De Raad heeft zich homogeen verklaard met de meening van
Burgemeester en Wethouders, dat de pachter verplicht is uit te
voeren, hetgeen hij bij contract op zich heeft genomen. Mocht hij
in gebreke blijven om aan zijne verplichtingen te voldoen,
dan zullen Burgemeester en Wethouders niet schromen om
gebruik te maken van de bepalingen van het pachtcontract,
welke de rechten van de gemeente waarborgen.
In de eerste plaats zullen Burgemeester en Wethouders, om den
termijn vast te stellen, ten overvloede den pachter laten som-
meeren, dat hij aan zijne verplichtingen moet voldoen. Voorts
zullende desbetreffende boeten, in het contract vermeld, opgelegd
worden, en ook zullen Burgemeester en Wethouders gebruik
maken van artikel 24, 3e lid, hetgeen luidt: «Bovendien hebben
de verpachters het recht om alles wat door den pachter in strijd
met deze voorwaarden is verricht, ondernomen of nagelaten
op kosten van den pachter te doen wegnemen, beletten of
uitvoeren."
Wanneer het tot die uitvoering komt, dan zullen natuurlijk
Burgemeester en Wethouders de kosten van een en ander
op den pachter verhalen, en dan zullen zij daarvoor natuurlijk
de materialen moeten zien te krijgen. Zij zullen die moeten
huren en de huur zal op den pachter worden verhaald. Zij
zullen dan in tijdelijken gemeentedienst moeten nemen de
arbeiders, welke voor dat werk noodig zijn, en dan spreekt
het van zelf, dat in de eerste plaats in aanmerking komen
de arbeiders, die thans bij den pachter werkzaam zijn, omdat
zij in het vak ervaren en geschoold zijn.
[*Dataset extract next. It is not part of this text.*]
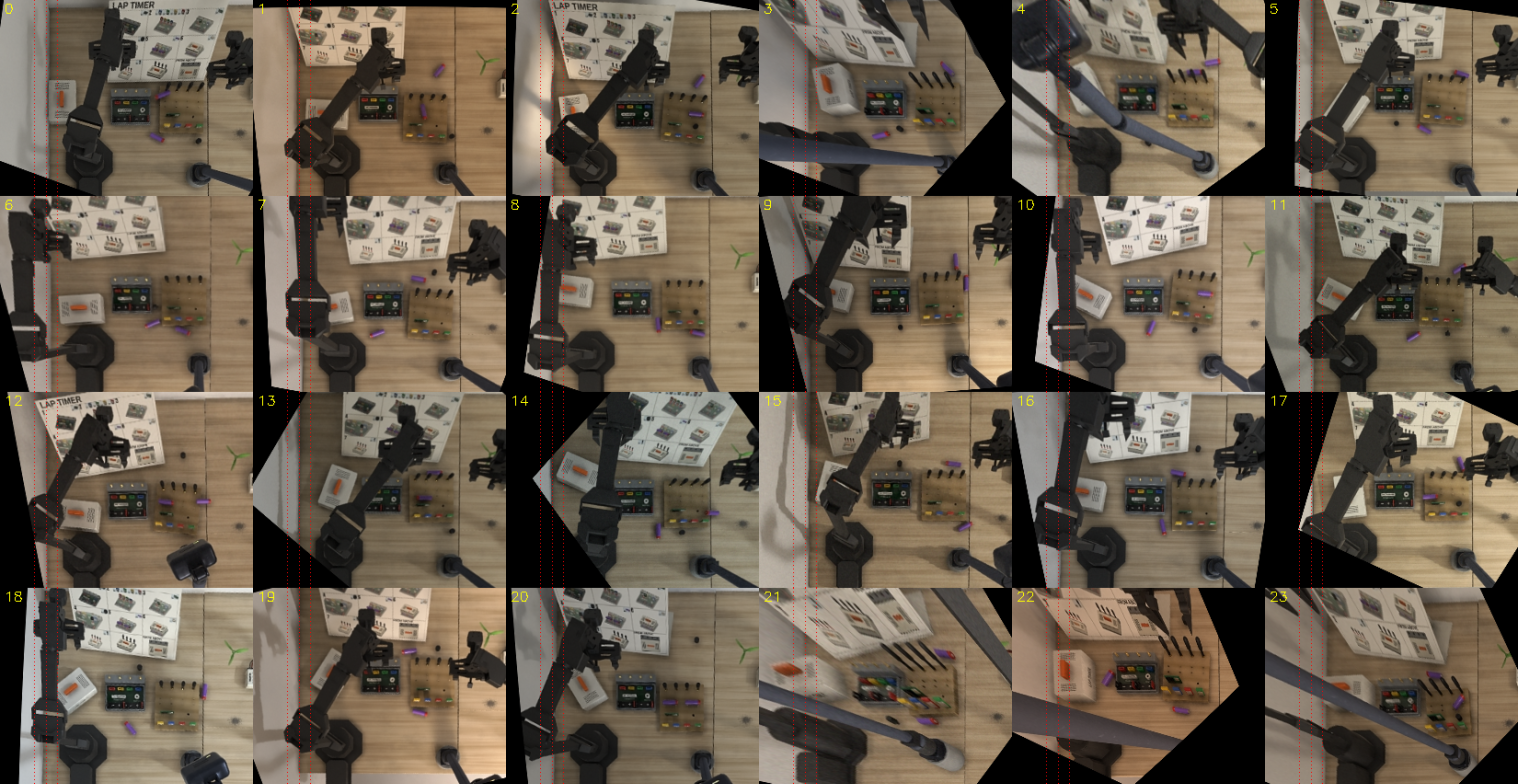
Dit is de gedragslijn,
welke Burgemeester en Wethouders zullen volgen, en dan
zullen zij, zooals behoorlijk is en zooals de pachter zelf erkent,
dat behoorlijk is, aan die werklieden een behoorlijk loon
uitbetalen.
Ik wenschte dit nog toe te voegen aan de beslissing, zoo
even door den Raad genomen, opdat men goed zou weten,
dat de gemeente niet met zich laat spelen en dat wij, waar
wij behoorlijk tegenover den pachter hebben gehandeld, van
hem verlangen, dat hij aan zijn verplichtingen zal voldoen.
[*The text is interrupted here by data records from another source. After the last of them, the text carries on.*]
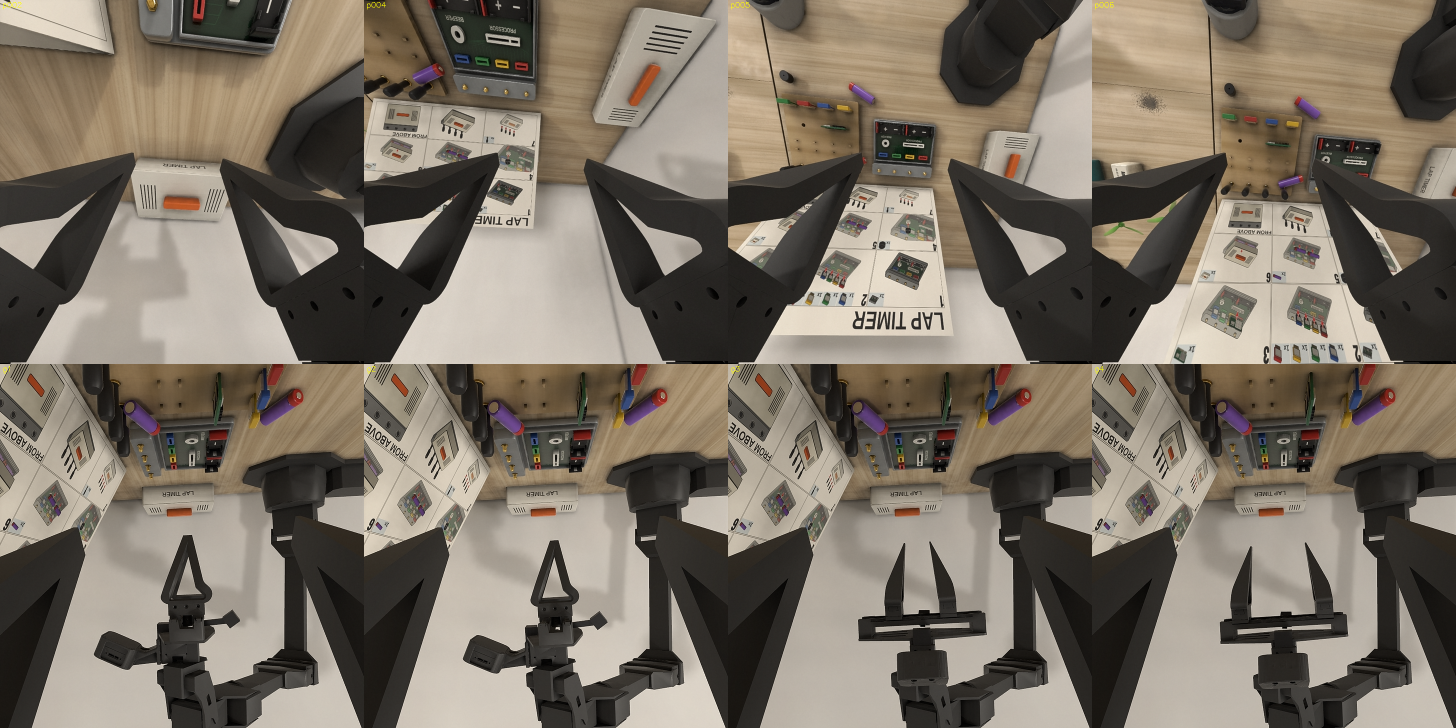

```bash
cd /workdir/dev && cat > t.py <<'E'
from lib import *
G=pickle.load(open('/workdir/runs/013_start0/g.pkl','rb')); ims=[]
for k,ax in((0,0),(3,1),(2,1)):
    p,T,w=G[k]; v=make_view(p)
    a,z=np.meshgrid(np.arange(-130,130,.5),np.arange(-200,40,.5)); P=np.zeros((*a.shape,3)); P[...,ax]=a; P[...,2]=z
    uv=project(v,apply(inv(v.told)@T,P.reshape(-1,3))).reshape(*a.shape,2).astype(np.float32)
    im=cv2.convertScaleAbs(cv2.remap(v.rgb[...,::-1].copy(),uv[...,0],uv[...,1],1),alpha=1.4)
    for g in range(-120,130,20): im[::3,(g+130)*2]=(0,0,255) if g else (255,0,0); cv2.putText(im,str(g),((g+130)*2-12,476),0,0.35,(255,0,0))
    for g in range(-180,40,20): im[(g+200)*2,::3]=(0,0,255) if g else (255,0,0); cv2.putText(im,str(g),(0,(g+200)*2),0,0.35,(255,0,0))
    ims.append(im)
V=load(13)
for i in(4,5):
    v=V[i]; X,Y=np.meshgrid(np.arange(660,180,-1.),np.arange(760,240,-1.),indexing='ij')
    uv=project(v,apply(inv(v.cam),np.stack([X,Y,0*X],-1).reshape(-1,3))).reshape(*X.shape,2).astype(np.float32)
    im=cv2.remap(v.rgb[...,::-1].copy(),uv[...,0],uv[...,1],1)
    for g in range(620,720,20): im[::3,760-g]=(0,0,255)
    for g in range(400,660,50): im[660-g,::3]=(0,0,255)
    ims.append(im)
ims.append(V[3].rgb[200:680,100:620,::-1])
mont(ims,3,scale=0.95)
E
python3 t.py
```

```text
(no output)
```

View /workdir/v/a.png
Doet hij dat niet, dan zullen Burgemeester en Wethouders
het contract op zijn kosten doen uitvoeren en dan zal het
gevolg zijn, dat wij in de eerste plaats tijdelijk in dienst
nemen de arbeiders, die bij hem werkzaaam waren, en
dat die menschen behoorlijk zullen worden betaald voor hun
arbeid.
XXXVI. Praeadvies op het verzoek van het Leidsch
Drankweer-Comité, in zake het niet meer verleenen van
vergunningen, krachtens art. 4, 2e lid, 2° der Drankwet.
(Zie Ing. St. No. 135.)
De heer de Lange. M. d. V. Ik stel voor de vergadering
thans te schorsen, want wij zitten hier reeds vanaf 1 uur en
het is thans 5| uur.
De Voorzitter. Dit is niet zulk een groot nummer; zouden
wij dat niet kunnen afdoen?
Ik zal het voorstel van den heer de Lange in stemming
brengen.
Het voorstel van den heer de Lange wordt in stemming
gebracht en met 23 tegen 6 stemmen aangenomen.